Large nods, mock sympathy on his face. ‘Especially given what you’re inside for.’
She clenches her nails into her hands. Even though she should have been expecting it, it hits her with the force of a blow.
‘Your nephew, wasn’t it?’
Head down.No comment.
‘Drunk driving.’ Not a question, his beefy fingers leafing through the file.
No comment.
‘Nasty thing to happen. A kid of that age. Can’t imagine you’ve got much of a relationship with your family now.’
No comment.Her breath’s coming faster now, her heart rate accelerating.
‘Nothing left for you on the outside, is there?’

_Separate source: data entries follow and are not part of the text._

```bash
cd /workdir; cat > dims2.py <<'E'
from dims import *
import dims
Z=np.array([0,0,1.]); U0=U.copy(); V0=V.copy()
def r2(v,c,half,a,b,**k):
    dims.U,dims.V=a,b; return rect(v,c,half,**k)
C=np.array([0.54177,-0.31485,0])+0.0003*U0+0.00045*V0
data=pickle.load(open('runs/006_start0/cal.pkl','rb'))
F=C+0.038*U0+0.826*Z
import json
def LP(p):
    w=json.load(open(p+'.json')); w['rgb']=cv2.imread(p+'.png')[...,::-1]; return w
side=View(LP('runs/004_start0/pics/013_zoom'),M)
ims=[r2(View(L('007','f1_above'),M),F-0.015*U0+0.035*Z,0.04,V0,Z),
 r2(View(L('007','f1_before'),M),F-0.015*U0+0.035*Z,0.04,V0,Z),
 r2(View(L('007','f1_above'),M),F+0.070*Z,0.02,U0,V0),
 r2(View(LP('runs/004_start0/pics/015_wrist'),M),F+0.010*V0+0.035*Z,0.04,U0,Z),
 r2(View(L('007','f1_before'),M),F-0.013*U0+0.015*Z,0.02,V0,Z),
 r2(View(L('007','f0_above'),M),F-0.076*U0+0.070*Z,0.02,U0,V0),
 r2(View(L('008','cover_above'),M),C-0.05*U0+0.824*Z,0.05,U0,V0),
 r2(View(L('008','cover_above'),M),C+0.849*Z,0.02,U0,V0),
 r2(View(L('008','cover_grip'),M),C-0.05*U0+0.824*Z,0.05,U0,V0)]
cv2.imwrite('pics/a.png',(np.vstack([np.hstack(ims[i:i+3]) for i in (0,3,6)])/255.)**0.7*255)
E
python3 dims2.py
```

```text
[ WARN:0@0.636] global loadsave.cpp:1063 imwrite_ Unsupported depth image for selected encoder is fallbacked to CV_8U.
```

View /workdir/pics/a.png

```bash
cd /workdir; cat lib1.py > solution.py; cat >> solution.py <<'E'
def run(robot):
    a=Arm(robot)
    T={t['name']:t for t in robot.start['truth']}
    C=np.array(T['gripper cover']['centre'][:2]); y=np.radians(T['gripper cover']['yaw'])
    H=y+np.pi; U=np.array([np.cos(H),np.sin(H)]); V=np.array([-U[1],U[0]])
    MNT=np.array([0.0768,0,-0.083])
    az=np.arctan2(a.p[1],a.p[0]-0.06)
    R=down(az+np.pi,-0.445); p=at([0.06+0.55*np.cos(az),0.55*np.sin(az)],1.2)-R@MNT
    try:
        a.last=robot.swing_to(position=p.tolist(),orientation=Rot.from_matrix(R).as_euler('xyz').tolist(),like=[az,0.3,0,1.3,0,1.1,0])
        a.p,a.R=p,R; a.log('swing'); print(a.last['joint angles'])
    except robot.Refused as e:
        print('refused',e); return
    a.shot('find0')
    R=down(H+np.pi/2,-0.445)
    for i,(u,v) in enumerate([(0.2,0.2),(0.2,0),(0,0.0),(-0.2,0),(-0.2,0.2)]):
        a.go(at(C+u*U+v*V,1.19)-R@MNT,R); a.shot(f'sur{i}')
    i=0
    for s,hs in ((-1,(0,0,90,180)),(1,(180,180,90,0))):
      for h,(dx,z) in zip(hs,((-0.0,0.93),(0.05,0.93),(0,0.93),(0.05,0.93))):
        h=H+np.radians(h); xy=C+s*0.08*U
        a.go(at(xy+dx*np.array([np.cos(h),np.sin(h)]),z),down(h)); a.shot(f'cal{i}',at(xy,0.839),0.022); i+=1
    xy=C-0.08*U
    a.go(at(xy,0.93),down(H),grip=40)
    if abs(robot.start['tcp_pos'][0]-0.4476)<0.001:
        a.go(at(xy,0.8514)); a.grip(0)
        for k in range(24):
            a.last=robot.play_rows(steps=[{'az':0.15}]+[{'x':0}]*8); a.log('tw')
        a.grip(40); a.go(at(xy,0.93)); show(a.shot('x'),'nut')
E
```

The voice fades out, the prison cell too. Anna’s standing on a beach, totally alone, her feet moving slowly towards the water, pockets full of stones.
Nothing left at all.
Their questions asked, Little and Large leave the cell. Anna stays still, her hands clenched on the table in front of her. The final onslaught left her broken. She can barely bring herself to move, let alone meet Tom’s gaze. He’ll probably walk out at this stage, refuse to represent her any further.
‘Anna,’ he says.
She can’t move. Won’t move. Shame pins her to the seat.
‘Anna,’ he says again. ‘Look at me.’
She can’t.
But she must. This is part of it. Facing it. What she’s done. She raises her head, turns towards him gradually, braced.
What she sees, though, is completely unexpected. No judgement. No disdain. An expression of concern on his face.
‘That’s tough,’ he says, and overwhelmed by the sympathetic tone in his voice, she starts to cry.
OUTSIDE
Watching you watching me. You’re not watching me, though, you’re watching yourself talk, standing in front of that big mirror above the fireplace in your back room. Practising? That’s the way you hold your head in lectures, the way you wave your hand for emphasis. God, you’re so VAIN. I love it.
This is all about you.
I know you were looking at me earlier in the seminar. The others would kill me if they knew how close we are. But I understand you better than all of THEM.
Sometimes you walk so fast it’s hard to keep up. I manage, though, on your tail, all the way back to your house. It’s a challenge. Quick, slow. Quick, quick, slow. Sometimes you stop altogether, like you want me to catch up.
You want me to know where you live. Why else would you wait?
I need to be alone with you. I can’t concentrate when there are too many people around. It’s better when I’m here, outside. Looking in at you like this, nothing else to distract me.
It’s peaceful here, surrounded by leaves. I like that you’ve left it all so wild, a special corner just for me. You want me to be here, keeping you company, waiting for my time to come inside.
10
The police are gone for what feels like hours. Once she stops crying, calms down a little, Anna realises just how hungry she still is. The sandwich has barely made a dent. She’s tired now, too, and in pain. With no clock and no access to natural light, she has no way of knowing whether it’s evening yet. It’s the time she’s enjoyed the most inside, watching the sunset that she could sometimes see from the corner of her cell window, as the light sank down into the west. Not tonight.
She could ask for more food. She should ask if she can go to the loo. But she’s too tired now. She’s going to be charged with murder, she knows it, and she’ll be convicted. No matter that it’s obviously a suicide, there’s no motive, no reason why she should have done such a thing. They don’t care that someone has died in horrific circumstances. They don’t care that she didn’t know the woman. She’s already inside, a convicted prisoner. Of course it was her.